I considered the options and began replacing the pieces in their starting positions. “Anything in that flask for me?” I asked, emboldened by the stifling room. The heat from the engine mixed with the heat of the outside made the air sticky and thick.
Peter, generous in victory, handed the flask over without a second thought. The liquid inside was decidedly inferior Maiden’s Kiss, but it was enough for a thirsty man, and I took a decent sized swig before surrendering the flask. By then Peter had completed setting the board. As loser, I began, and shuffled a doomed Villein forward to start.
This time round I gave up playing to win and just stalled him for as long as possible. By this I found out a useful thing about Peter Drachmar: he got bored quickly and then started taking chances. I still maintain that I would have won that game had we driven it to its conclusion. We were some thirty moves into that tedious match, however, when the timbre of the engines changed subtly. Peter noticed it before I did, looking up sharply, one finger poised on a Villein.
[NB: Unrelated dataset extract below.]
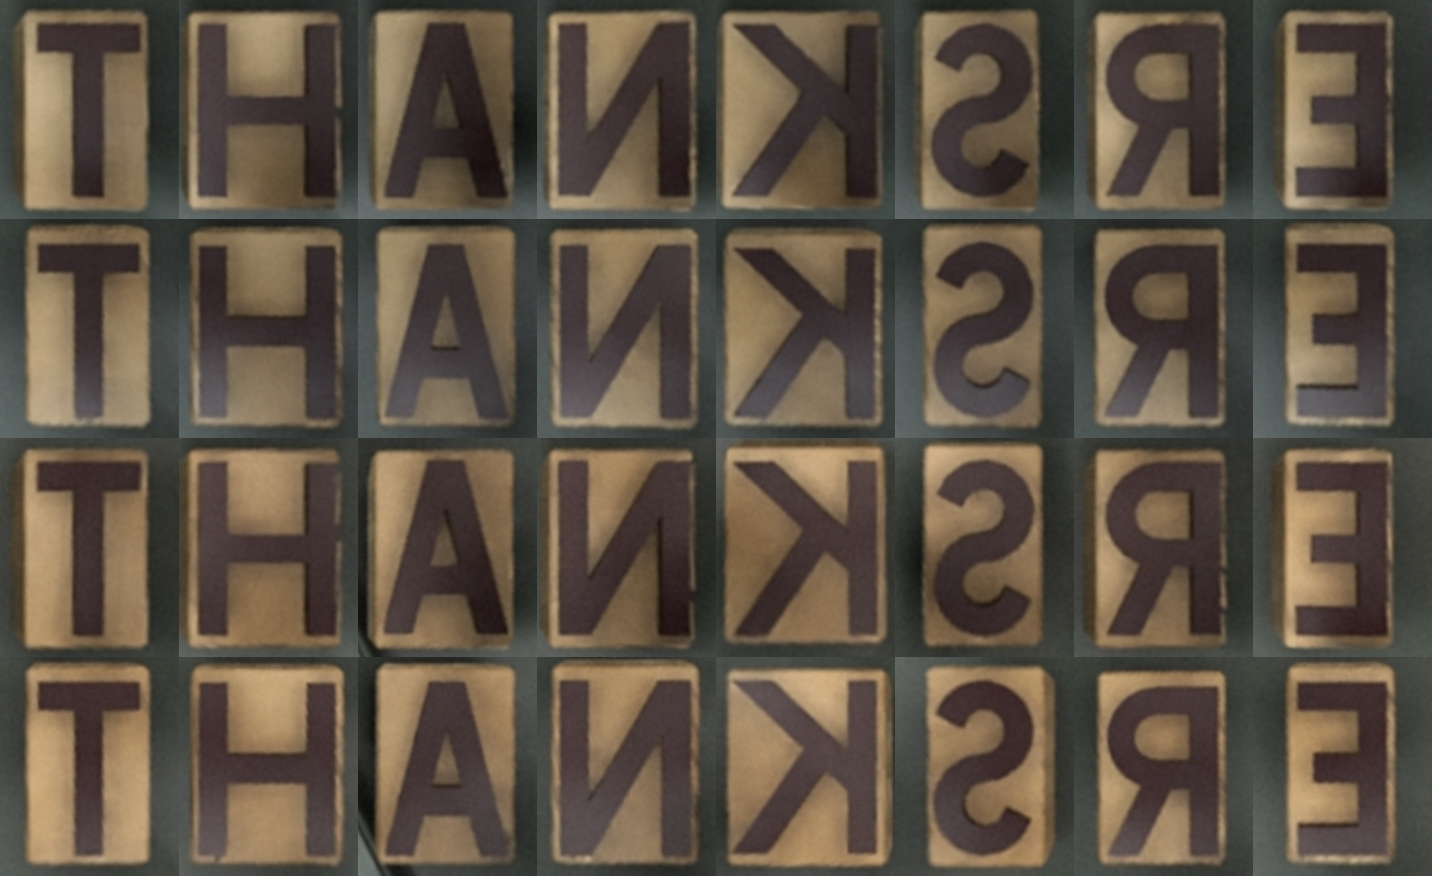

“Is that your move, then?” I pressed, because by then I was getting bolder. A moment later I had caught up, and knew the engine had choked once more. I was in instant terror. Surely he had tired of me. Surely he would return me to the hold – or to that new work party even now being assembled. You cannot know, if you have not been in such a place, how it is to have your entire life suspended by the threads of other people’s whims.
“Captain can deal with it,” he said, waving away the fact that we were drifting towards an alien shore yet again. Casually, he upset the board with his elbow as he turned back, destroying all my hard work. “New game?” he offered brightly.
*
The third time that the engines choked and died, Peter and I went up on deck again. The sky was darkening by then, and the men on the platform worked faster, wanting even less to be near the water with night drawing on. As we watched, something caught my eye at the water’s edge. It was a dwelling, or something like it. A little domed construction of wicker that actually sat in the water, and perhaps could only be entered from beneath. There were other poles and struts standing out in the river, and I now know that these were fish traps. At the time all I could do was stare. Peter noticed too, and frowned, and I saw that he had no idea either.
“They call them web-children,” the captain told us shortly.
“Who calls what web-children?” Peter asked.
“Them things that built that,” the captain explained. “They live out here.”
“People live in this jungle?” Peter wondered.
“Ain’t people.” There was something in the captain’s voice that made it clear that he was not just being prejudiced against some race of mankind. At that moment I saw something moving between the trees, half-hidden and watching the boat. There was a manlike quality in the way it moved but it was not human. I wanted very much to go below again, after that, and Peter must have felt the same. I was no stranger to horror, even then, but I knew that this place would test me beyond all bearing, and I really did not think that I could survive it. There are so many deaths in the jungles, after all.
I lost the next three games to Peter. It didn’t make things better. I slept, packed into another man’s armpit in the hold, and when I awoke, we had arrived.
2
An Undesirable Residence
They dragged us all out into the morning to look at it, because it was a vital part of breaking our spirits. Here was our new home, and our mass grave.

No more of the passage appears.